Patients’ perspective on DOTS
The findings give an understanding of the relevance of DOTS from the participants’ perspective. Many of the patients expressed favourable perspectives on the purpose of DOTS. The participants described the mode of TB treatment as significant for enhancing adherence, monitoring progress and a form of support for clients. The participants stated revealed that their favourable descriptions of DOTS emanated from the experience of support from treatment providers in overcoming risky behaviours such as smoking and excessive intake of alcohol, they engaged in earlier which hindered adherence to anti-TB medication. For instance, one participant mentioned that “
At the initial stage, we were educated not to smoke, drink alcohol, and the need to eat well…Coming here often allows them [health workers] to monitor how far one is progressing when the tests are done. They are able to know if you are complying or not” (38y/o, Male, Facility 3). Participant’s again held a positive perception of drug dosage and frequency of intake. A male participant who believed in the curability of TB and the efficacy of the anti-TB drugs, mentioned that
“Taking 4 tablets a day for me is not a bother. Even if it is ten tablets I will take so long as I have been assured that I will be healed…” (29y/o, Male, Facility 1). Thus, to such participants, assurance of the efficacy of anti-TB drugs was a key contributing factor in compliance to treatment. Furthermore, DOTS was described as beneficial to all the participants due to positive outcomes such as reduced symptoms and recovery of strength. A male participant shared his perception of drug adherence. He stated that “
Physically, they [adherent clients] are fine and I am even a testimony. When I came here earlier, I was very lean, but within a short period of time, the doctors and nurses were testifying that I have become very fine” (40y/o, Male, Facility 3). Some participants reported emotions of despair and worry at the inception of treatment due to experiences of threatening symptoms and long duration for treatment. These clients however, regained enthusiasm due to the efficacy of drugs and treatment outcome.This is shown in the quote below:
“I was shocked when I was told I would be taking the drugs for that long [six months] but now I am ok. Once I will get healed, I do not care if the duration is even one or two years”

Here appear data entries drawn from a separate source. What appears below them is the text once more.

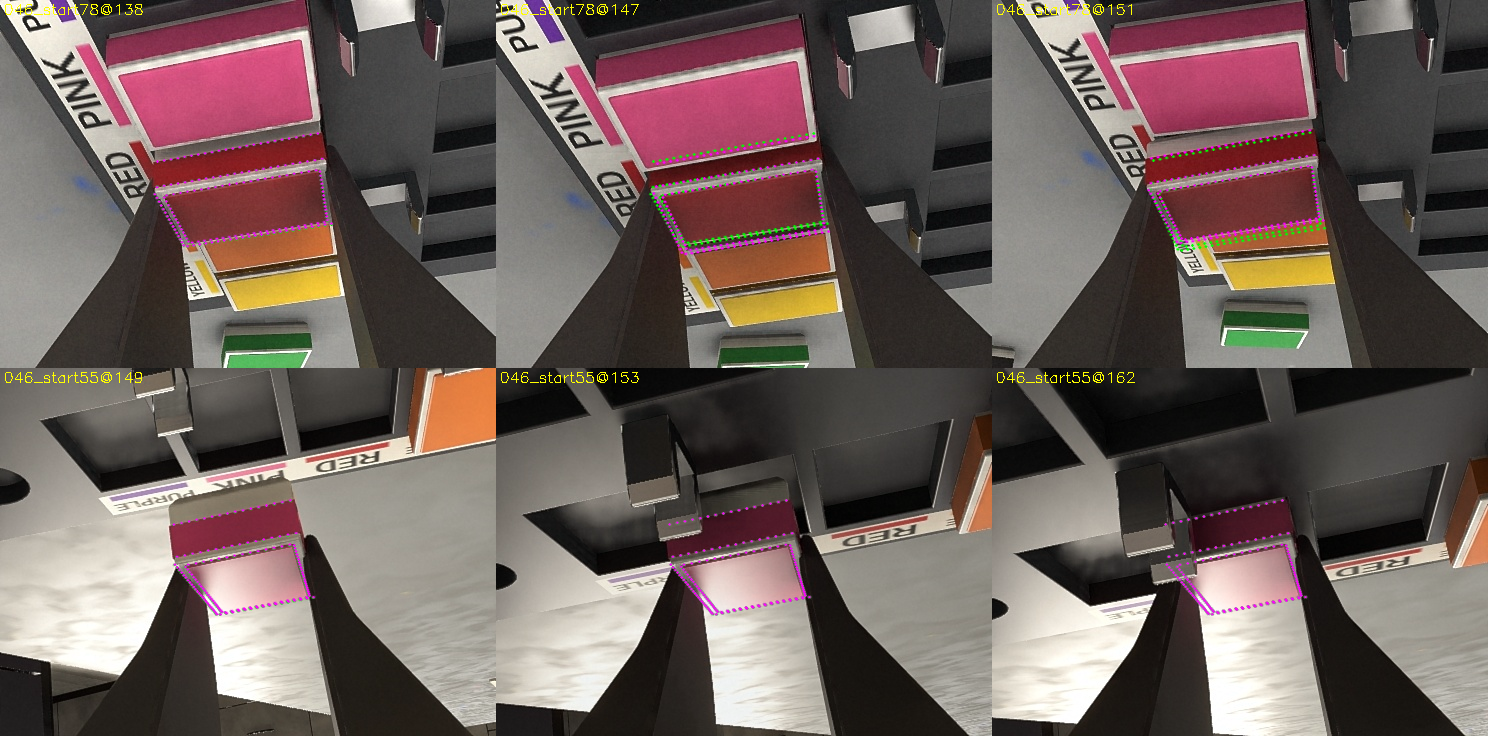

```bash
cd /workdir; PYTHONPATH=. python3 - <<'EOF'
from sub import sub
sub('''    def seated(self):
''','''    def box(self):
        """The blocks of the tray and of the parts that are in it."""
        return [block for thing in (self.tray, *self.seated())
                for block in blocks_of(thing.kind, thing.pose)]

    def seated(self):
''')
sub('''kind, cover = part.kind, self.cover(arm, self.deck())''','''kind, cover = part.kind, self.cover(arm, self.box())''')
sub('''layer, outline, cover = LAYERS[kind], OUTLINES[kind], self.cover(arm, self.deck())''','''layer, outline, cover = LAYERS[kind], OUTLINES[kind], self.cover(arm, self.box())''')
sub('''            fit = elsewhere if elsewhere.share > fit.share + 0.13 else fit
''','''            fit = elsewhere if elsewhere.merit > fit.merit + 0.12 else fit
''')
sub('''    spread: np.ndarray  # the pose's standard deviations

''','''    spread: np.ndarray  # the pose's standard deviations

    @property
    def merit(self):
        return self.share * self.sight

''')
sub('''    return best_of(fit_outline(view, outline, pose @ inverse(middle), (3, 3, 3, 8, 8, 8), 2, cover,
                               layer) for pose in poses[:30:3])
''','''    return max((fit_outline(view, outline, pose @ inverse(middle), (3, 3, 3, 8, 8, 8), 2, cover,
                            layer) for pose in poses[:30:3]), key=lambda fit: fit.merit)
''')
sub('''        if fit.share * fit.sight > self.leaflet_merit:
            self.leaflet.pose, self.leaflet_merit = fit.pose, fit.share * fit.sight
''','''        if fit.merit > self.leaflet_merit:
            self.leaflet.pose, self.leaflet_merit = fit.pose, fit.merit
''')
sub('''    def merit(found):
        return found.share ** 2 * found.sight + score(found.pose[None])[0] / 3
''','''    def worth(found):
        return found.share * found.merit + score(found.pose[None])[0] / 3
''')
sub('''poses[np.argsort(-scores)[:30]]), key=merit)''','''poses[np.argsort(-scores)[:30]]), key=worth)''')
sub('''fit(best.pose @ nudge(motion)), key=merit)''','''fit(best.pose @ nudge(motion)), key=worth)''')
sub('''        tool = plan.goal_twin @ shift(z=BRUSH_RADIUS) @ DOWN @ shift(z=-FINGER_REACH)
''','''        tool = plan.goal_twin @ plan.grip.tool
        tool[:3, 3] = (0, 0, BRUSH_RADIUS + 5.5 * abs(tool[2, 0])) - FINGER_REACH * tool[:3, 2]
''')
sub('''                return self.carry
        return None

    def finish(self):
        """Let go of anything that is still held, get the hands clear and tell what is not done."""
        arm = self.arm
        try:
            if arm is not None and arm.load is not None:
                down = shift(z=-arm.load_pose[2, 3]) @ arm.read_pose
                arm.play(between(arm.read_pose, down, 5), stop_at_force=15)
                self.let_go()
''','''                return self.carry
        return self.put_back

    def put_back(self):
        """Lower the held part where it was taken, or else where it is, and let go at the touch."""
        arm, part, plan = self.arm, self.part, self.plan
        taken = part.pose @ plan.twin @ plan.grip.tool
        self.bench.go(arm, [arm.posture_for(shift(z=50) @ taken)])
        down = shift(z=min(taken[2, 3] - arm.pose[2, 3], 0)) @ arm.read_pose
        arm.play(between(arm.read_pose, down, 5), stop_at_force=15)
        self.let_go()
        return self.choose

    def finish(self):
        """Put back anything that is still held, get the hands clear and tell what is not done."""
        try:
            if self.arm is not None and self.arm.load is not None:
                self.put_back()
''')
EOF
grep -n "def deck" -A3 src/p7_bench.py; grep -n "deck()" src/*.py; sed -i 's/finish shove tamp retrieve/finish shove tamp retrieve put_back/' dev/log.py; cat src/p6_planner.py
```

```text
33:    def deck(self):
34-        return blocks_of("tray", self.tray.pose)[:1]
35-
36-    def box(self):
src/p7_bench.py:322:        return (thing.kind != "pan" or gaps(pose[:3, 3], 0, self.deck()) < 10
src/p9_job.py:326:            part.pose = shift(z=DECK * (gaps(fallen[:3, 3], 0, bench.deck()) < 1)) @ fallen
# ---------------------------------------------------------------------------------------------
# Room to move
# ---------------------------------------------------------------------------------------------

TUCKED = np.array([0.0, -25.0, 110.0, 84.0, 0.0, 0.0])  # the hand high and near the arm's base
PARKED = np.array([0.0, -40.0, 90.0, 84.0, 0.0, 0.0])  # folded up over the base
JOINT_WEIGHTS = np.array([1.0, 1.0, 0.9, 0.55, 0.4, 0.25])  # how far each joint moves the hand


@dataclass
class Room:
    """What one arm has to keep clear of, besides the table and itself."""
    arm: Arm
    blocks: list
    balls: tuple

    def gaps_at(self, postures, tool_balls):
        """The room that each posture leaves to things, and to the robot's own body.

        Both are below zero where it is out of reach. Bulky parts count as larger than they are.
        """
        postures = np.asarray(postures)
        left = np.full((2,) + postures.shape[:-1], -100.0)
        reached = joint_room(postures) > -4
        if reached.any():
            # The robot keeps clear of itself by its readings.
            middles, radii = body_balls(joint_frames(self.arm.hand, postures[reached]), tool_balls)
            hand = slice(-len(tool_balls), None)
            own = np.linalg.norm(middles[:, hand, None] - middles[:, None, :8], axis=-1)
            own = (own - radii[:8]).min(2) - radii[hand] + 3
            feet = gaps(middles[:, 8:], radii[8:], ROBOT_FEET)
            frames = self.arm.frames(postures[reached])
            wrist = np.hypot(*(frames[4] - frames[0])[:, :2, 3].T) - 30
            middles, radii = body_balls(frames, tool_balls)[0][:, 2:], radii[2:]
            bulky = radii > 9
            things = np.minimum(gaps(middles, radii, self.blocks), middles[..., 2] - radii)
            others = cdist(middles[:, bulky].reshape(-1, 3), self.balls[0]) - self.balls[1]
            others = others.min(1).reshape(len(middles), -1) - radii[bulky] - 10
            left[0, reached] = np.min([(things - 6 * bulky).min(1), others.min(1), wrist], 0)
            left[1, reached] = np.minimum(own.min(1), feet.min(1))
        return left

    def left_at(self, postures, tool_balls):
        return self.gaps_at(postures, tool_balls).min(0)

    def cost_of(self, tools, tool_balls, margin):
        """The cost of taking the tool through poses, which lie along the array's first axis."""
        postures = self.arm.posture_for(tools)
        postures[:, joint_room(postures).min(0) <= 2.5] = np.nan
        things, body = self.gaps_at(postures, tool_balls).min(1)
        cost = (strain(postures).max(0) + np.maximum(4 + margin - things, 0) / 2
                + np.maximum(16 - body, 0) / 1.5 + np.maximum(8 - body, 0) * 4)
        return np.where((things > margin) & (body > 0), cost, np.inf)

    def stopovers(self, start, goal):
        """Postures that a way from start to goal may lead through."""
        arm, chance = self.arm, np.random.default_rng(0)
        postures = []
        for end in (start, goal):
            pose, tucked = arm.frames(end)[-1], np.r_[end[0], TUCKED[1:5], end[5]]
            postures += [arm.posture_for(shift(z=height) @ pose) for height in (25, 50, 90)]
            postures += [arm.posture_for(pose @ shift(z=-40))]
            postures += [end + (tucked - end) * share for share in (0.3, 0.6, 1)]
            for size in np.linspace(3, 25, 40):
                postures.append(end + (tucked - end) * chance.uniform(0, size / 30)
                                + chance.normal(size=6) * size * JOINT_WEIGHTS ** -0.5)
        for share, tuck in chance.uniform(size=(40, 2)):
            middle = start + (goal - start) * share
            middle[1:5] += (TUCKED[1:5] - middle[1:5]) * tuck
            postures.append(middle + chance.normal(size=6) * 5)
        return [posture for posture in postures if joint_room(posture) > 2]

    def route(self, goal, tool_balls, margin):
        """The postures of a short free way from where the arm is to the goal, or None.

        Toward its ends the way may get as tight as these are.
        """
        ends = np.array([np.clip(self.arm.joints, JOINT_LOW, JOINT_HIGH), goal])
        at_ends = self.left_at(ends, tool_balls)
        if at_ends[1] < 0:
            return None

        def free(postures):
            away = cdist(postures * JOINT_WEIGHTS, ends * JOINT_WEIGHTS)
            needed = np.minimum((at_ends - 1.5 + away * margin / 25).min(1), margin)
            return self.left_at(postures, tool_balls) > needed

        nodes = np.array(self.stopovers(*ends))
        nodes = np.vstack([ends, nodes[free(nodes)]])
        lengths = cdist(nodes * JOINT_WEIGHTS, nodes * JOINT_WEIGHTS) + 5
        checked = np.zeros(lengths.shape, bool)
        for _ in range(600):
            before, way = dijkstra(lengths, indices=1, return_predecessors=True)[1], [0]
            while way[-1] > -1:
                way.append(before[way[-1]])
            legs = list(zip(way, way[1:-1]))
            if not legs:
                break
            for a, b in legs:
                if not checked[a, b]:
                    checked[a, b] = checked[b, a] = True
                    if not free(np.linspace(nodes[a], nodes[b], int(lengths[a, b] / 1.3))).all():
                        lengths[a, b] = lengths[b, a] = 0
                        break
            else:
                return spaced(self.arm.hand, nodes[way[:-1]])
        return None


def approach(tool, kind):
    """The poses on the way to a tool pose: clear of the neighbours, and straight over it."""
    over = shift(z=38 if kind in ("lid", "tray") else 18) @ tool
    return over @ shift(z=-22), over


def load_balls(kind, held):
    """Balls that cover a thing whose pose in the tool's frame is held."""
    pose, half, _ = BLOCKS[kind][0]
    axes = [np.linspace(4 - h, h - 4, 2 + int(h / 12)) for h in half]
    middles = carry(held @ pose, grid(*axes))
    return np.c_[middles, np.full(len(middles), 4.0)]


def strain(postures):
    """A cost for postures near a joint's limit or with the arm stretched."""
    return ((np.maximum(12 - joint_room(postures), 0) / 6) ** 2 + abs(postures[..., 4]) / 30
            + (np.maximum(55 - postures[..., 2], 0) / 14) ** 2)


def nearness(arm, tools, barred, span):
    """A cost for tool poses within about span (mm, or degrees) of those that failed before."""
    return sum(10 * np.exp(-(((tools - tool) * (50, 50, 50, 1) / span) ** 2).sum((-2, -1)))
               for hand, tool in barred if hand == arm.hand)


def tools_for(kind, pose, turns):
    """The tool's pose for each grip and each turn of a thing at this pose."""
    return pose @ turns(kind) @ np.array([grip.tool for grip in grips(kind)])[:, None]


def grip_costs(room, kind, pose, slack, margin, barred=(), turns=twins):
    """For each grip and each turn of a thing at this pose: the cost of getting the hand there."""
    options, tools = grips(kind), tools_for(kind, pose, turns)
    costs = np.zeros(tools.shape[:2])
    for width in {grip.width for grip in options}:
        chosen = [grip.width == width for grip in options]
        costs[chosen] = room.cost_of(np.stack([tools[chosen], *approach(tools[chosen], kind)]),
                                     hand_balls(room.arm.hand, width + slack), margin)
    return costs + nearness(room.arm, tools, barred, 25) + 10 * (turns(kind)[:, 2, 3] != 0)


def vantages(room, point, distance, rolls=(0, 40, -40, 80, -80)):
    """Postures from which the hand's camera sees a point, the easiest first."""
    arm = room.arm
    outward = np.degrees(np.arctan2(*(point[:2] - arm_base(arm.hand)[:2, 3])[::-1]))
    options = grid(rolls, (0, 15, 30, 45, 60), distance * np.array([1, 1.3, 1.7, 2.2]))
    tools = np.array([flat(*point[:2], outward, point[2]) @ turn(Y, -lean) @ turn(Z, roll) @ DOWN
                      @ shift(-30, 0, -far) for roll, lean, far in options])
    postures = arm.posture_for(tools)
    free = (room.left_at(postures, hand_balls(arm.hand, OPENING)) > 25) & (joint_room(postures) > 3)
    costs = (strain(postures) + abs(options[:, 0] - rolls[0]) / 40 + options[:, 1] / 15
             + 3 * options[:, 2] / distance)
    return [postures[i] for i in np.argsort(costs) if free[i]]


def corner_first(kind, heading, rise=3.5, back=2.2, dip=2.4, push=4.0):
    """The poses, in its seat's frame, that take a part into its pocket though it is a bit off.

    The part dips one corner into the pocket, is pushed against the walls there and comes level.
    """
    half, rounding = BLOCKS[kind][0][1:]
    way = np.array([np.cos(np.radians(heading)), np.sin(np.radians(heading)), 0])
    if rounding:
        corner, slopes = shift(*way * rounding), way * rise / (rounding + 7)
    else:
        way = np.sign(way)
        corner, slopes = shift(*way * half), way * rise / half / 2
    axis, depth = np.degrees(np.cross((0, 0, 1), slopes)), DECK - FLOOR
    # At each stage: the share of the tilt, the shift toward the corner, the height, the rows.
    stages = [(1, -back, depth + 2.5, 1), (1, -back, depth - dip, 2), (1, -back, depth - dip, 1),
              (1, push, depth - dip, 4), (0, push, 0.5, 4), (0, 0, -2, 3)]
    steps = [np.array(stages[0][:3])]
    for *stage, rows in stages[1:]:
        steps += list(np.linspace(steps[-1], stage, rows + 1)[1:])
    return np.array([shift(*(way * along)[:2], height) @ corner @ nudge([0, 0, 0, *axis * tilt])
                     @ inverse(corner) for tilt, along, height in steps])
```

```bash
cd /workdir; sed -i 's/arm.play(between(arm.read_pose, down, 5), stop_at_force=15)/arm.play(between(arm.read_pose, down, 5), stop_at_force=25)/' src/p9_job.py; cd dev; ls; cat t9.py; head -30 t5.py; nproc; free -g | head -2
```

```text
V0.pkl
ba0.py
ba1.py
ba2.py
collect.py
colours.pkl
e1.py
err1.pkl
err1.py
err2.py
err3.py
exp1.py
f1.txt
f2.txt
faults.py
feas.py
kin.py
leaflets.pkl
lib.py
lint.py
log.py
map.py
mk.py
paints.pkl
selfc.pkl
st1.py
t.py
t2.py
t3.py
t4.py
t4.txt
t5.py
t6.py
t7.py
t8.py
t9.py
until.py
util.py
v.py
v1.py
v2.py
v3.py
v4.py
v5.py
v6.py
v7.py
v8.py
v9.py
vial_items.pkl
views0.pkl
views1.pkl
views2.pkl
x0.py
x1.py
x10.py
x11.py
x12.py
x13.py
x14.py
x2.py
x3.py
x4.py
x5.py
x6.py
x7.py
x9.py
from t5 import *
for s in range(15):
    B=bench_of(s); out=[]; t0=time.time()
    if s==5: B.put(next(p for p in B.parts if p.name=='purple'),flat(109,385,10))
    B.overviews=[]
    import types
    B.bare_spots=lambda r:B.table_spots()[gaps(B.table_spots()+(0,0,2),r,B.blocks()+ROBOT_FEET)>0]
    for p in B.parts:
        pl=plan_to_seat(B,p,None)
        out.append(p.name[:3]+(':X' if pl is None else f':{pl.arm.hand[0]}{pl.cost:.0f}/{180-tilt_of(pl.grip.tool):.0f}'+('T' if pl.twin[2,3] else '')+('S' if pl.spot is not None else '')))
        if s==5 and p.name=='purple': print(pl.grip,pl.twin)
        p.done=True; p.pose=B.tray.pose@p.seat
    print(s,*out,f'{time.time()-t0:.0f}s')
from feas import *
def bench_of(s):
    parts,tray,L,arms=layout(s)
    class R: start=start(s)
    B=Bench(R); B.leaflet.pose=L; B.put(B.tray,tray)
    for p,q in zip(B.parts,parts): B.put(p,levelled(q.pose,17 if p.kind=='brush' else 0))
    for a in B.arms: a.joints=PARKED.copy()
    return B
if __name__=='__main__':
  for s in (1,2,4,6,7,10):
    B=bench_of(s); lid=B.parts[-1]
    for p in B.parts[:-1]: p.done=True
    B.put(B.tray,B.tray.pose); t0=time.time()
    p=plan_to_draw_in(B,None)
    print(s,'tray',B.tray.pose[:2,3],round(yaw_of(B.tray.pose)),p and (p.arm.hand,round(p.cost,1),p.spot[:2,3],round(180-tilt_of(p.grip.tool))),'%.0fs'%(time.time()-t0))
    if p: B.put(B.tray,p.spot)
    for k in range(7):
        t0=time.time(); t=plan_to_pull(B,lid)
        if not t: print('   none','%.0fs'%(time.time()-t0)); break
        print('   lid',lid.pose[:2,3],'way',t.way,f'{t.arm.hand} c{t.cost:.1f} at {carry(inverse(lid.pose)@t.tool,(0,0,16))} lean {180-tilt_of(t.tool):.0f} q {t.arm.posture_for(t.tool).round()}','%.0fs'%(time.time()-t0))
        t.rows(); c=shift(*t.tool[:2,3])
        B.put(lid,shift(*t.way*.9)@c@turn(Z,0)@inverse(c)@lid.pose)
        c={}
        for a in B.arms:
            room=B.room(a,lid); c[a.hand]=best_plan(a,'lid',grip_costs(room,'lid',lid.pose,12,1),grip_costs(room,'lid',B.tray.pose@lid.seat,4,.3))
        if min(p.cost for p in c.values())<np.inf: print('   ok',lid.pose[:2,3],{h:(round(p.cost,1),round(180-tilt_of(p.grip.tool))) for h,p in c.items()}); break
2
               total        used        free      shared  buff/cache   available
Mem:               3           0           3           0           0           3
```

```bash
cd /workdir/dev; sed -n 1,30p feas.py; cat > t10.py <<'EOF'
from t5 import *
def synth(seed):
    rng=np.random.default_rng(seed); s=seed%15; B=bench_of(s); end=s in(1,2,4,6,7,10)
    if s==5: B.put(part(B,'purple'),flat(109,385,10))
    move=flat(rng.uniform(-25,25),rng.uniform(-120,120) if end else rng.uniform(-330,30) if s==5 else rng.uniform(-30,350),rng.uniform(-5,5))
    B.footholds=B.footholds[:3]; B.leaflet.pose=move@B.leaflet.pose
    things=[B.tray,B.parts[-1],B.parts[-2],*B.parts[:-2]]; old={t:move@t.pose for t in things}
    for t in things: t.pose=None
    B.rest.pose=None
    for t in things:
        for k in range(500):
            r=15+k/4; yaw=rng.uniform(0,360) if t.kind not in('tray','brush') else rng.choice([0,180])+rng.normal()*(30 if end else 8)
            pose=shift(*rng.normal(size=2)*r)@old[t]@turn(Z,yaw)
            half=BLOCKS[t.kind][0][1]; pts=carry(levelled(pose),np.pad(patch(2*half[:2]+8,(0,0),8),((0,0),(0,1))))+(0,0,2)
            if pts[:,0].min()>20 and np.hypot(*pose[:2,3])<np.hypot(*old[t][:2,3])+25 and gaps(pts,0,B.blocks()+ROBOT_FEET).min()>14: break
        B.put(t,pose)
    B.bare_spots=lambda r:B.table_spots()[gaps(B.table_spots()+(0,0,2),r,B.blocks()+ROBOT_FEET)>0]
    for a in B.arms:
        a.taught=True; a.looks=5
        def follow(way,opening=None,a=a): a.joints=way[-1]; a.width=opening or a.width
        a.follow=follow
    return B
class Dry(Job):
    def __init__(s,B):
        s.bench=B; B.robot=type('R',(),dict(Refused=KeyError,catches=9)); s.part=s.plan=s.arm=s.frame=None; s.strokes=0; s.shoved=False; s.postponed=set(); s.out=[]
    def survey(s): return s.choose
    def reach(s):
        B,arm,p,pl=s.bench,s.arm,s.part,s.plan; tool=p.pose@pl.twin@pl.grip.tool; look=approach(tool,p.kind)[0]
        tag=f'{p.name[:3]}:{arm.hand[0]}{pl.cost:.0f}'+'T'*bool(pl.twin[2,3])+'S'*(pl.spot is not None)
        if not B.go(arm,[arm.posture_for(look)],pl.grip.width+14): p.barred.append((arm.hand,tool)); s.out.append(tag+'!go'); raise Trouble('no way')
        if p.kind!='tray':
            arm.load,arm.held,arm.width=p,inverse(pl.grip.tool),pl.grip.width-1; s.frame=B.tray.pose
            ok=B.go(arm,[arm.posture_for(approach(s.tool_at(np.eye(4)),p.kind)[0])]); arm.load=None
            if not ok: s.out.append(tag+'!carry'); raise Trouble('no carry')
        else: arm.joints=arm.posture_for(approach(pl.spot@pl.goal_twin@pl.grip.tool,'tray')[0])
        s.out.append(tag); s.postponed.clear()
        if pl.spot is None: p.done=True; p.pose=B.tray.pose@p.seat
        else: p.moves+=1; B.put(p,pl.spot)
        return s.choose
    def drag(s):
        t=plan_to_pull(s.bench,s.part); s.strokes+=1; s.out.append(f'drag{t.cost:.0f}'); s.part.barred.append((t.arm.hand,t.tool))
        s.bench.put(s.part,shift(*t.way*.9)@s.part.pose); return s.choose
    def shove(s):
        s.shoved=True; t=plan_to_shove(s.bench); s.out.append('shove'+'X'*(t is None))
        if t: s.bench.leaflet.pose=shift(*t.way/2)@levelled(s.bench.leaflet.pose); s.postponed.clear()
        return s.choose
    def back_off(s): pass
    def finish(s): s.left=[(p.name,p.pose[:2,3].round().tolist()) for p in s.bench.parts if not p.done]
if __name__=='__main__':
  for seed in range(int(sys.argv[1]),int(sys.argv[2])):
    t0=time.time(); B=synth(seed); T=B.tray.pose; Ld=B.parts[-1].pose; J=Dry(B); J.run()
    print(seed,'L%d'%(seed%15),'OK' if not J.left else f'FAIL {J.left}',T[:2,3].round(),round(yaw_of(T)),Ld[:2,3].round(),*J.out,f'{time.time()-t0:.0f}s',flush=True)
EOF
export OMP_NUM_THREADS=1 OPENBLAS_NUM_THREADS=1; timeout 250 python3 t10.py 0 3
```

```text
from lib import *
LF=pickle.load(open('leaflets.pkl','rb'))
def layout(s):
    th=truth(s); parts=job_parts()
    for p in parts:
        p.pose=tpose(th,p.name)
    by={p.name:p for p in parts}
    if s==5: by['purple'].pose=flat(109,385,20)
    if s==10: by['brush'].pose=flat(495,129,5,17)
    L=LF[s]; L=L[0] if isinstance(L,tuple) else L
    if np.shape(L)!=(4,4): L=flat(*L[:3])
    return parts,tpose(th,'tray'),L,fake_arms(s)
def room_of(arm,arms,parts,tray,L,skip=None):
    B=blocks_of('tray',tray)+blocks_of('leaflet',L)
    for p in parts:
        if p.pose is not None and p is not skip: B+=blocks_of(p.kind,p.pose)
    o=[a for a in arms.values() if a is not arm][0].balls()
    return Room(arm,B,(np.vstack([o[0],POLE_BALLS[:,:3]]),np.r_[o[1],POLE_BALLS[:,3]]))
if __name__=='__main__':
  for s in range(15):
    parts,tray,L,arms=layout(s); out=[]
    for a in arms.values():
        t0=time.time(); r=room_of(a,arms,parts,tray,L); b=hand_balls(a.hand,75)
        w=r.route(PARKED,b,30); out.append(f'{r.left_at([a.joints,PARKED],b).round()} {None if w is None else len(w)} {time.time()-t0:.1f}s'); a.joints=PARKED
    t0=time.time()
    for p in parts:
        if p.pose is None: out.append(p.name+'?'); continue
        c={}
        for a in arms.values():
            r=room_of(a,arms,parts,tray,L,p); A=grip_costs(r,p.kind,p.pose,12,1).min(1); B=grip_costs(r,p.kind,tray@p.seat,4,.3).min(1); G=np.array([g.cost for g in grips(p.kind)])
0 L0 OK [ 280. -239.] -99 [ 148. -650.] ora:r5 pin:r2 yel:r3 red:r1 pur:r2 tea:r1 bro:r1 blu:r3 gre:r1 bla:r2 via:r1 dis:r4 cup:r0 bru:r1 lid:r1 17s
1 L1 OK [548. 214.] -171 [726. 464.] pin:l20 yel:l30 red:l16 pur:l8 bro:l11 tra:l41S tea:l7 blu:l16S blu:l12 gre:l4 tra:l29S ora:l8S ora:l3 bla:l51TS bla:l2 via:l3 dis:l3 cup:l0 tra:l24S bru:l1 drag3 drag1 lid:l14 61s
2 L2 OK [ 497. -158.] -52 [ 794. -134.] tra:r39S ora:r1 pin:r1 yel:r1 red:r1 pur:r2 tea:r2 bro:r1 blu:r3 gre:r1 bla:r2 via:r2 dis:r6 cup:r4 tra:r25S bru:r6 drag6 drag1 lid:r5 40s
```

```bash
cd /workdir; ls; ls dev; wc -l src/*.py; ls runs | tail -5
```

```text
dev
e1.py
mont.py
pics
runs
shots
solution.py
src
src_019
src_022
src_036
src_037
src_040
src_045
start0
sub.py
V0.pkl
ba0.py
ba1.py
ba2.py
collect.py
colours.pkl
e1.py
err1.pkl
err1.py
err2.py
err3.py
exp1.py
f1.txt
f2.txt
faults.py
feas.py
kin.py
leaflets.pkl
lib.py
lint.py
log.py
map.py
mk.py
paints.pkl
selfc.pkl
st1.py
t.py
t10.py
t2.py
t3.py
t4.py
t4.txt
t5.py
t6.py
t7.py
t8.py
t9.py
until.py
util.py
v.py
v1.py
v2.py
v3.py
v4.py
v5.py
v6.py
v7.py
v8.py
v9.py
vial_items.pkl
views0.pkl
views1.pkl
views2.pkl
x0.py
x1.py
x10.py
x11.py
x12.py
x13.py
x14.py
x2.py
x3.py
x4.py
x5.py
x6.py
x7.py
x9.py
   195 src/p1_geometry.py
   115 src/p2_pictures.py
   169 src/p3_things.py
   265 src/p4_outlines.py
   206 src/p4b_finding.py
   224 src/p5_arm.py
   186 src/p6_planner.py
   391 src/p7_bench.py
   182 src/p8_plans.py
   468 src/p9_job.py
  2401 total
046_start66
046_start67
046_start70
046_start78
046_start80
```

(29y/o, Male, Facility 1).
Negative perspectives on TB treatment
On the contrary, participants described the anti-TB drug size and dosage as unfriendly. Drugs administered to clients in the intensive phase of treatment were classified as bigger in size and difficult to swallow. Though drugs administered during the continuous phase of treatment were more favourable in terms of ingestion, patients’ perceived it as less effective compared with intensive phase drug combination. According to the patients, the less effectiveness of such drugs led to the reoccurrences of previous symptoms as shown below:
“The first set of drugs for the intensive phase of treatment was very effective and good. Almost all the symptoms I used to have had vanished…but when they switched to the second type of the drugs, I realized that the symptoms were re-occurring again” (42y/o, Male, Facility 3).
Furthermore, some of the respondents had negative perceptions about the duration of DOTS. Despite the counselling and health education received on the efficacy of the drugs, clients maintained their opinion about the duration of the treatment as very long. Clients who had high education and those with health background perceived regular visit to facilities for supervision to be unnecessary. For instance, one patient mentioned “…I don’t think I need anyone to tell me to come for my drugs. If the person is well informed [about treatment] he/she should be exempted” (42y/o, Male, Facility 1). Relatedly, another client said that “To me, this duration should be shortened and a stronger drug should be given to us” (34y/o, Male, Facility 1).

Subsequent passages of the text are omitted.